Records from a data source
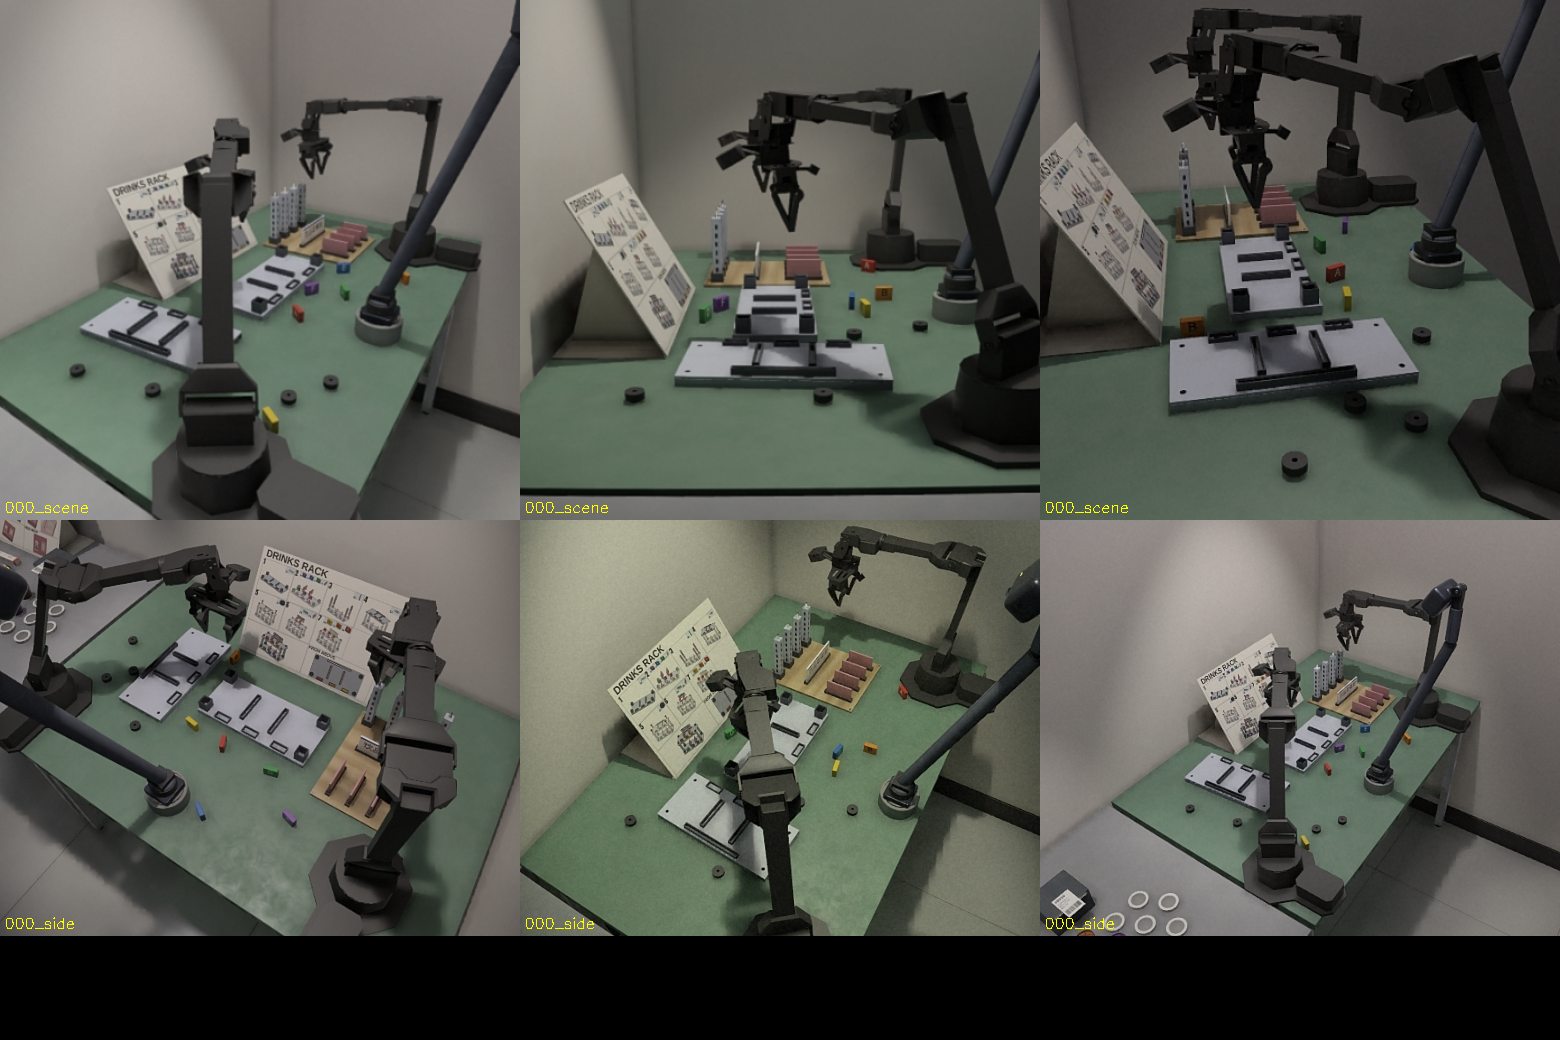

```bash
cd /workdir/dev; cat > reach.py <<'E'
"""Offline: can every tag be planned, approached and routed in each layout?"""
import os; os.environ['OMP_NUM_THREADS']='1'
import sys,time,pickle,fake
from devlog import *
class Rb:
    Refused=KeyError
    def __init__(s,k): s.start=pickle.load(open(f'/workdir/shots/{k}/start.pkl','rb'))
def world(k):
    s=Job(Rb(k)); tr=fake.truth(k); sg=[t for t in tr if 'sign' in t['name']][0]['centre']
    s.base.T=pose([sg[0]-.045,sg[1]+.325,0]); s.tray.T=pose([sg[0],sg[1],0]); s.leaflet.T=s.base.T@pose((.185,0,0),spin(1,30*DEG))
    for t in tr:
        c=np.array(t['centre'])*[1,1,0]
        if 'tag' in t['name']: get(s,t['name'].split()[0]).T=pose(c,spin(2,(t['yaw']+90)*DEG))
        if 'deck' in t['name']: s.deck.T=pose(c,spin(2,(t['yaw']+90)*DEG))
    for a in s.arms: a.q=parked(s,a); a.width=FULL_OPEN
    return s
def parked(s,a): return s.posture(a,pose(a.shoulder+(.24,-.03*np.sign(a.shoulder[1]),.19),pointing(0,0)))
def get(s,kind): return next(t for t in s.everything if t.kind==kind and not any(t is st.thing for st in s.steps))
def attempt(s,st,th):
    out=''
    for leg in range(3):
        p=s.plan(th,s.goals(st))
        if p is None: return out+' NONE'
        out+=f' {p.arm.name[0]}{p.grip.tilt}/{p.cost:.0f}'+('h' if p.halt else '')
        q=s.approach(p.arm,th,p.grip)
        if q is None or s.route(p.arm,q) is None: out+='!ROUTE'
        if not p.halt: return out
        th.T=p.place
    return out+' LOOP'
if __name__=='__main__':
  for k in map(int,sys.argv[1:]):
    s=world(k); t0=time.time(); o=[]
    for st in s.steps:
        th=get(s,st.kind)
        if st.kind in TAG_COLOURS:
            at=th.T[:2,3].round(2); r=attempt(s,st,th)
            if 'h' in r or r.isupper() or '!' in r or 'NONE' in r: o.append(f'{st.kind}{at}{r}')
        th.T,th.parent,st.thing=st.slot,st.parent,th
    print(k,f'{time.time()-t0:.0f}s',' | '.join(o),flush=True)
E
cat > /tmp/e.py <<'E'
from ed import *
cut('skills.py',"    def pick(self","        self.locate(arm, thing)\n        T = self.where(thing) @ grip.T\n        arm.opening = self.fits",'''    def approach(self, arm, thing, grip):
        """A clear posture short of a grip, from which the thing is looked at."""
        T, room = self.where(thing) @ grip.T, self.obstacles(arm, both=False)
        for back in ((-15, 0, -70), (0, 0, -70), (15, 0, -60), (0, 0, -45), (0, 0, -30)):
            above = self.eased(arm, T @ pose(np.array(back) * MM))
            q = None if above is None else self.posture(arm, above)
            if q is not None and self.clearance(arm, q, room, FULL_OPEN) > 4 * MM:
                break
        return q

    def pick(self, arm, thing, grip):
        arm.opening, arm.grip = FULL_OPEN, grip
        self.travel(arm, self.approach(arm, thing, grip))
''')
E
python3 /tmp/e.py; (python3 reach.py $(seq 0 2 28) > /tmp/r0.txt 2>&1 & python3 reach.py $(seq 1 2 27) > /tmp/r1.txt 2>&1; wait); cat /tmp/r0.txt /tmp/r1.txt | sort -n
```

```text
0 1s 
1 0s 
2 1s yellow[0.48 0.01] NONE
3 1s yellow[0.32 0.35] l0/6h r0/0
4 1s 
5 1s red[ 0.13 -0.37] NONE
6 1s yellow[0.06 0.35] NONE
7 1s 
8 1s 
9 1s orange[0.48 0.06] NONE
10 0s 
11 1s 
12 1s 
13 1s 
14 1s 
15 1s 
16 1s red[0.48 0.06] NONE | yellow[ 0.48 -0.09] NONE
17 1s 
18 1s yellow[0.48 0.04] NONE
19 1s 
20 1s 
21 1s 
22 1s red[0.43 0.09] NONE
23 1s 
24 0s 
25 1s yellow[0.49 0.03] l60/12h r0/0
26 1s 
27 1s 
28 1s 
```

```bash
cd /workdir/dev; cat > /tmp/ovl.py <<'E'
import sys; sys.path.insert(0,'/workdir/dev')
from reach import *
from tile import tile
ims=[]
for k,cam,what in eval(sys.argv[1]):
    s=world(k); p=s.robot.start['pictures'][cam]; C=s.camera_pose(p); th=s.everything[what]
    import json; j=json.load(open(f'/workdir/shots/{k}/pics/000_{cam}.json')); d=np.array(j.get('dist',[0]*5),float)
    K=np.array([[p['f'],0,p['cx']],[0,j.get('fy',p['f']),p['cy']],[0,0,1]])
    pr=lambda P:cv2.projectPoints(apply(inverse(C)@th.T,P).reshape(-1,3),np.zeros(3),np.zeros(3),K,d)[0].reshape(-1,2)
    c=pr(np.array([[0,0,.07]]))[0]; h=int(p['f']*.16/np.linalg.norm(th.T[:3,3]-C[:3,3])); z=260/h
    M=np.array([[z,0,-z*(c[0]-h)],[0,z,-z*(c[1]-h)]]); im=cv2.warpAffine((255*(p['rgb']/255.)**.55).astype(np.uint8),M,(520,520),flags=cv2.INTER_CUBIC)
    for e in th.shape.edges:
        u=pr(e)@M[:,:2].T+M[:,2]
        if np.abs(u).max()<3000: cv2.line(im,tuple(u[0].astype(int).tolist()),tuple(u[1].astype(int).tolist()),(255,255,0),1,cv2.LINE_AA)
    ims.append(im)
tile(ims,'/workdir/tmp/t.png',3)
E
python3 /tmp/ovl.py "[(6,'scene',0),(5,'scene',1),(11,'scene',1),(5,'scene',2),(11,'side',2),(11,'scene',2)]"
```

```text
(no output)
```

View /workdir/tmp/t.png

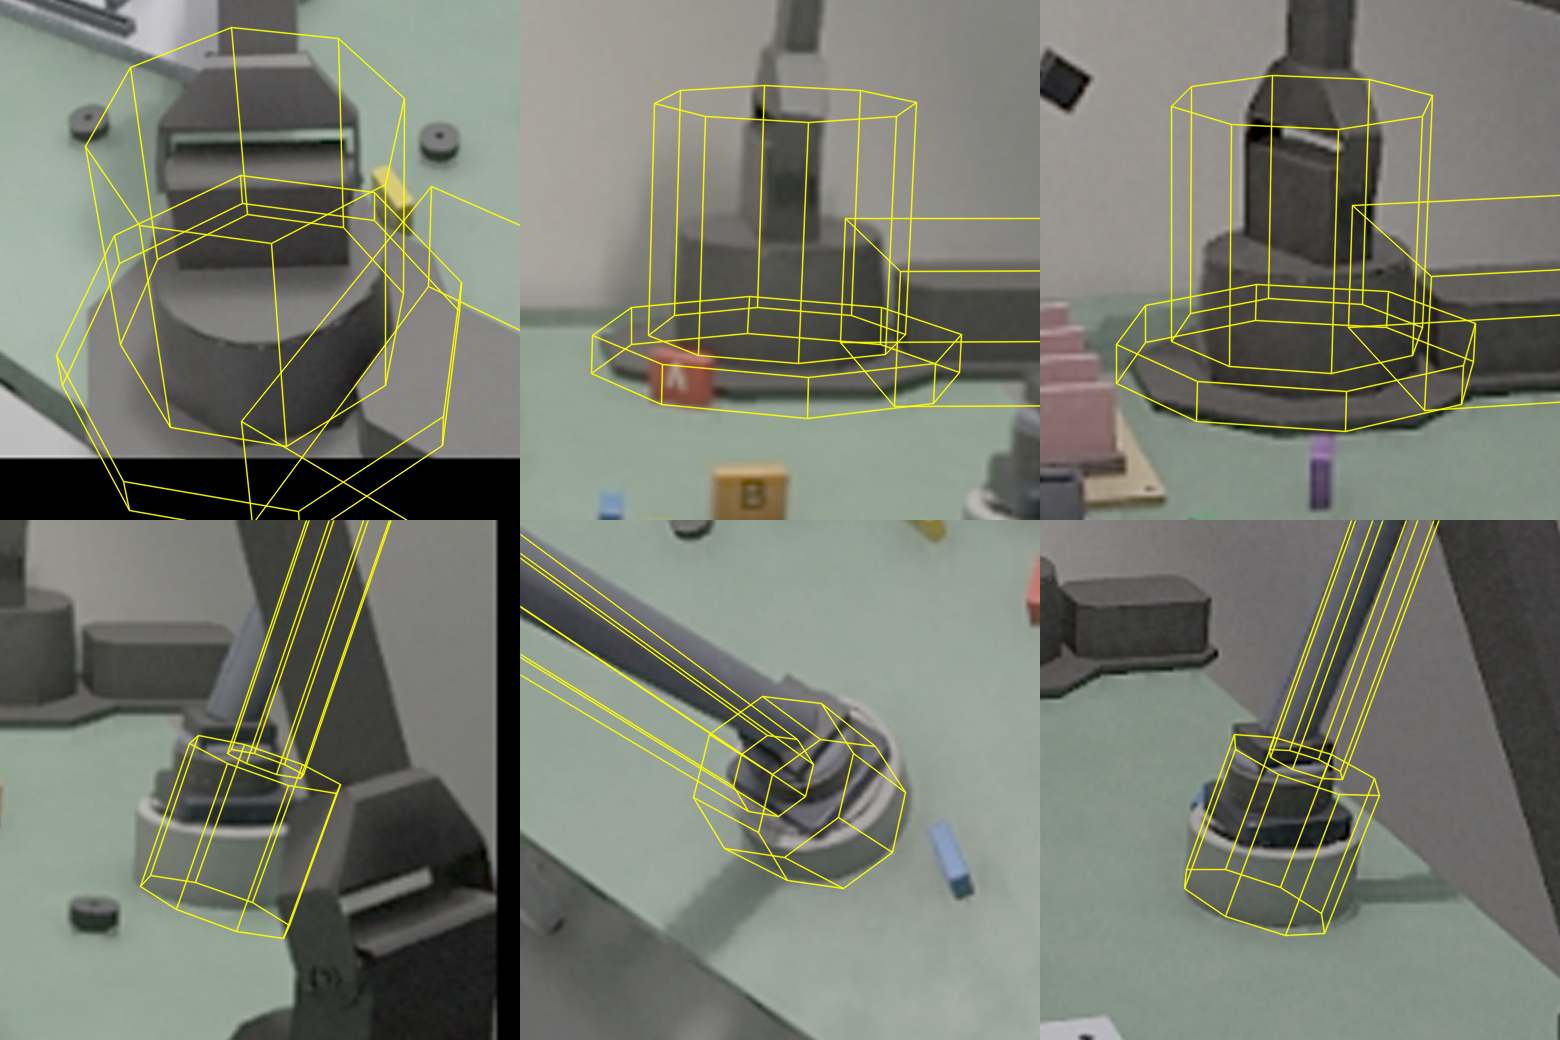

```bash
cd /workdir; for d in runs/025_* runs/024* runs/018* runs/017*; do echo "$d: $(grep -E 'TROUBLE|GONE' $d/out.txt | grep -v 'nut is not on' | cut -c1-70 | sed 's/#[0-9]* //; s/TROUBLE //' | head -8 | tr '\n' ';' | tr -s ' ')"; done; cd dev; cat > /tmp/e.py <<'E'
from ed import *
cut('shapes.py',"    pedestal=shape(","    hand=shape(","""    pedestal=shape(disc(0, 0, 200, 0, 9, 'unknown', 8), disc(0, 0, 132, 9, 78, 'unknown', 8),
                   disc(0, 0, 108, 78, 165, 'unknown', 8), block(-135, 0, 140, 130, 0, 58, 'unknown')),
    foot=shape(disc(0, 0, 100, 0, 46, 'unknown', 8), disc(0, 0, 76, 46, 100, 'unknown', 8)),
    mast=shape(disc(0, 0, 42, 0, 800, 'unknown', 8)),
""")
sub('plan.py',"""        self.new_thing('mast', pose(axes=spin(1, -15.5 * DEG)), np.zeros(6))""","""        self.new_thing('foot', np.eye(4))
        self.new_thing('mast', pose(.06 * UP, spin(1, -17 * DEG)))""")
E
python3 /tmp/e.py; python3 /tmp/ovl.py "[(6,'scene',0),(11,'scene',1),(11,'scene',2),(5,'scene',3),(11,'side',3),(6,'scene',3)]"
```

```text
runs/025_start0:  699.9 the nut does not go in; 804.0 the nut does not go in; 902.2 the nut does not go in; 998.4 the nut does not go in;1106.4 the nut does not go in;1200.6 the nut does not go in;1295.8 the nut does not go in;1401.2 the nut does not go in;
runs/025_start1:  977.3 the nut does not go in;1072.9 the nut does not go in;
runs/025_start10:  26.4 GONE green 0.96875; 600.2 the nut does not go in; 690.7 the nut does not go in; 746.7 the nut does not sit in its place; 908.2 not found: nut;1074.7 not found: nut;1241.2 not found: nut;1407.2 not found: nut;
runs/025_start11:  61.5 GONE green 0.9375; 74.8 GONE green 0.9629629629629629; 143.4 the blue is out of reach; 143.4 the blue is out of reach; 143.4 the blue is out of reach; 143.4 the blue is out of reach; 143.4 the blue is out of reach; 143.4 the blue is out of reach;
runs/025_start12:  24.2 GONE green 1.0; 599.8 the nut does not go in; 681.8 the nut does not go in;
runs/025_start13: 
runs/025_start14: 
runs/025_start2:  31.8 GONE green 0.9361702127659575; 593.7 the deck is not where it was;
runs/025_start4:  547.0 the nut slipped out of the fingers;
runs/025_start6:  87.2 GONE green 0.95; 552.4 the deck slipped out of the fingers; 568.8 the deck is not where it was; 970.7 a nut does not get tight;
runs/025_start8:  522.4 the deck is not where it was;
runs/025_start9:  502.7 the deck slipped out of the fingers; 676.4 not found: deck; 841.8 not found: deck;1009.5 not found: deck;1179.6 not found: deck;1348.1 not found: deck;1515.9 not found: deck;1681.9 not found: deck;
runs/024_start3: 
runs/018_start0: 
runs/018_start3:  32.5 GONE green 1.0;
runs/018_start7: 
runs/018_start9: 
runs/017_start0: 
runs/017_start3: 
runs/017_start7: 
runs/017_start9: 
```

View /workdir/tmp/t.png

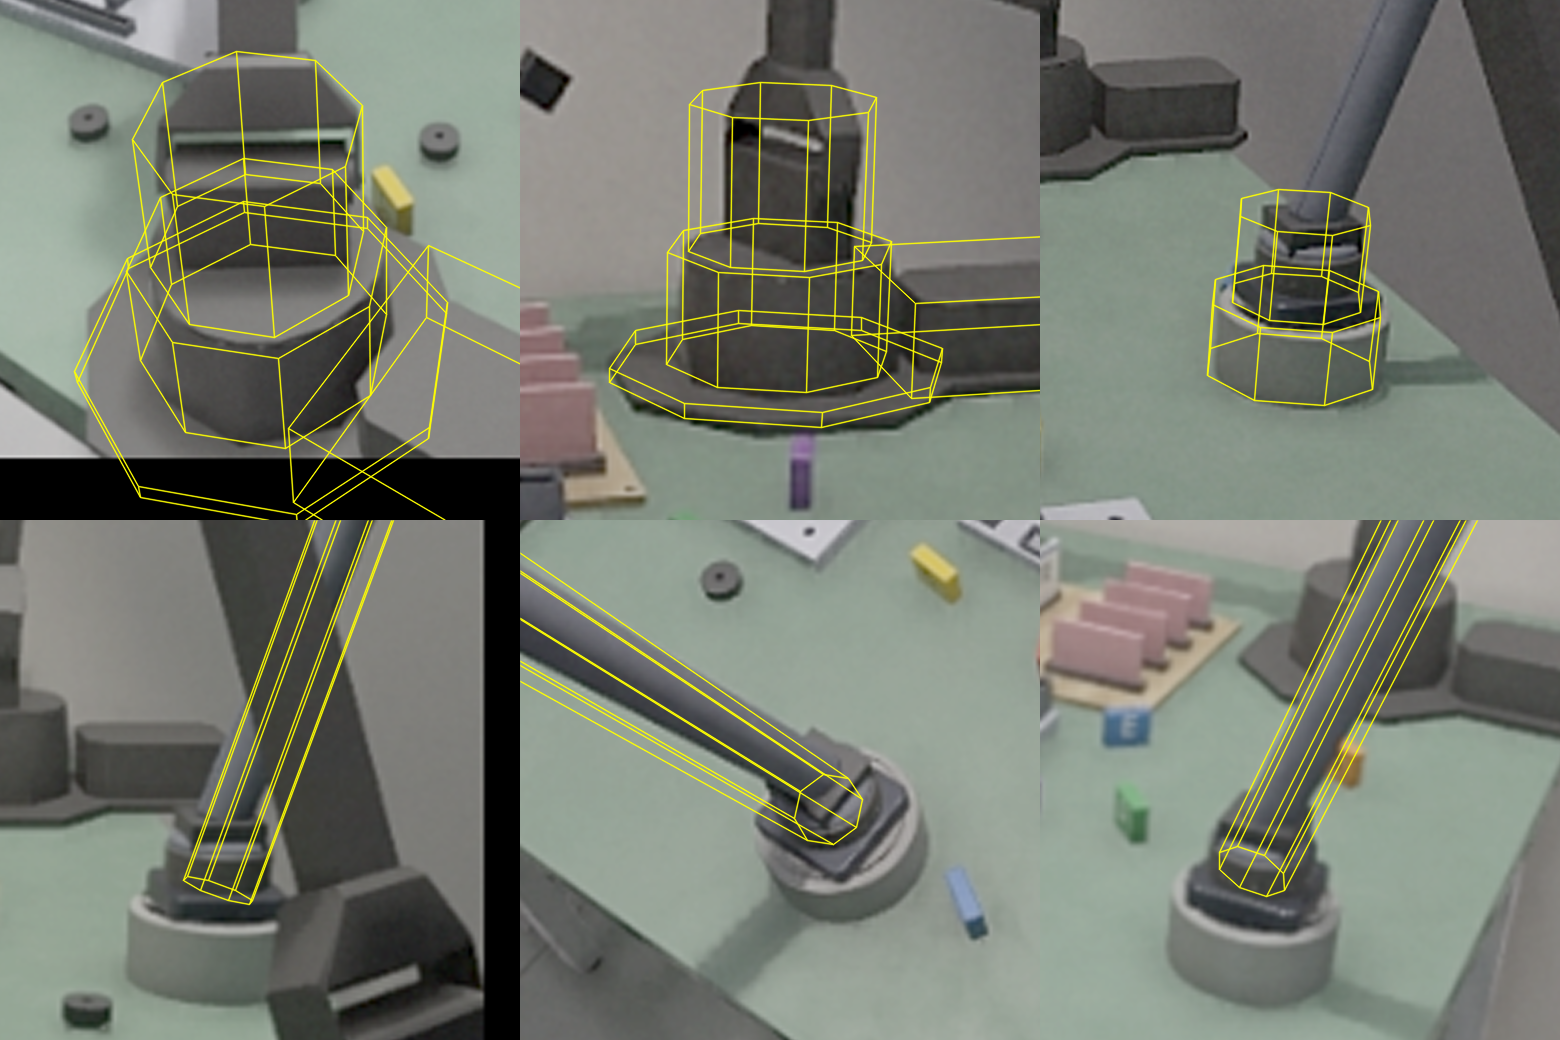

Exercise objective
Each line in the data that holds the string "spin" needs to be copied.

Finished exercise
    s.base.T=pose([sg[0]-.045,sg[1]+.325,0]); s.tray.T=pose([sg[0],sg[1],0]); s.leaflet.T=s.base.T@pose((.185,0,0),spin(1,30*DEG))
        if 'tag' in t['name']: get(s,t['name'].split()[0]).T=pose(c,spin(2,(t['yaw']+90)*DEG))
        if 'deck' in t['name']: s.deck.T=pose(c,spin(2,(t['yaw']+90)*DEG))
sub('plan.py',"""        self.new_thing('mast', pose(axes=spin(1, -15.5 * DEG)), np.zeros(6))""","""        self.new_thing('foot', np.eye(4))
        self.new_thing('mast', pose(.06 * UP, spin(1, -17 * DEG)))""")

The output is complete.